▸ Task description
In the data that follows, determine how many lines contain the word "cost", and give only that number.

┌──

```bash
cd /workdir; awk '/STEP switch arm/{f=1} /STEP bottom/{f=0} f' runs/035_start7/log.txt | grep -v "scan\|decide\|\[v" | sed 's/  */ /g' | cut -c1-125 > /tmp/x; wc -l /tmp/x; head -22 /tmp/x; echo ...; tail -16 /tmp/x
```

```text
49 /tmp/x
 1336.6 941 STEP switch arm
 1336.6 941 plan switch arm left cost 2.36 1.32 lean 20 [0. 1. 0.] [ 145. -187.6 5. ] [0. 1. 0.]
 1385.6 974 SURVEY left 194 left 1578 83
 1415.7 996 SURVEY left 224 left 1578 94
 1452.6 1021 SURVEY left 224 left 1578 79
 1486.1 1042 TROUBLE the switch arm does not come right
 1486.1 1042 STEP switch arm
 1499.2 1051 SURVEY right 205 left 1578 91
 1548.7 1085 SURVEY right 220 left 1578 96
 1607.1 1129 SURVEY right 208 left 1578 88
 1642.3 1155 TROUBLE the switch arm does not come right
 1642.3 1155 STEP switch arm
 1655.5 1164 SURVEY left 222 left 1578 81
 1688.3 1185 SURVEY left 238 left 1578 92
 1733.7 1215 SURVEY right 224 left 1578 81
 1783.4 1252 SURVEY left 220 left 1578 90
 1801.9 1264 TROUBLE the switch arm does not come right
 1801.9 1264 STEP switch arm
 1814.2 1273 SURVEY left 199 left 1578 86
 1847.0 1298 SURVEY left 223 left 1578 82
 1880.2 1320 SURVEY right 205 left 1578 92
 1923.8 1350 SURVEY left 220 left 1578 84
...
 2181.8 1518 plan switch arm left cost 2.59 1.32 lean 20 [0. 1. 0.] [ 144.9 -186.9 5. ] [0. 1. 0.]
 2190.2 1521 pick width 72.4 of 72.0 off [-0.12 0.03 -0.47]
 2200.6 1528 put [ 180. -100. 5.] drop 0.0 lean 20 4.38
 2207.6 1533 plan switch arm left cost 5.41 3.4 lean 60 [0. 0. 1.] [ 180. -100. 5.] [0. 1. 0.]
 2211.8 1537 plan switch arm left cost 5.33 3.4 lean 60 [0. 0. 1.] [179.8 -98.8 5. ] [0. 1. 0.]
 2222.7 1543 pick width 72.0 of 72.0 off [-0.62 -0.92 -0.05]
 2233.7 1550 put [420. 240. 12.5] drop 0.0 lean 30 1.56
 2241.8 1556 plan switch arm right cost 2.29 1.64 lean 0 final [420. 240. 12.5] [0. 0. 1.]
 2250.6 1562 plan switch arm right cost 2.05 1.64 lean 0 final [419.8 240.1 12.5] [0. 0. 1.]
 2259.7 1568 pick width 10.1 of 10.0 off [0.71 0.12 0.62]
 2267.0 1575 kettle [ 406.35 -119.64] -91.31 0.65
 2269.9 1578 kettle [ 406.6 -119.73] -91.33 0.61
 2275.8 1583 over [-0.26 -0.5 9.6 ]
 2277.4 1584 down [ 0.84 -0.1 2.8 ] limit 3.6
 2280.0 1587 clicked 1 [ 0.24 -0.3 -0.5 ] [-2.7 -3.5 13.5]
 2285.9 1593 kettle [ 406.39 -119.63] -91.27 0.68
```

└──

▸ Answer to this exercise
6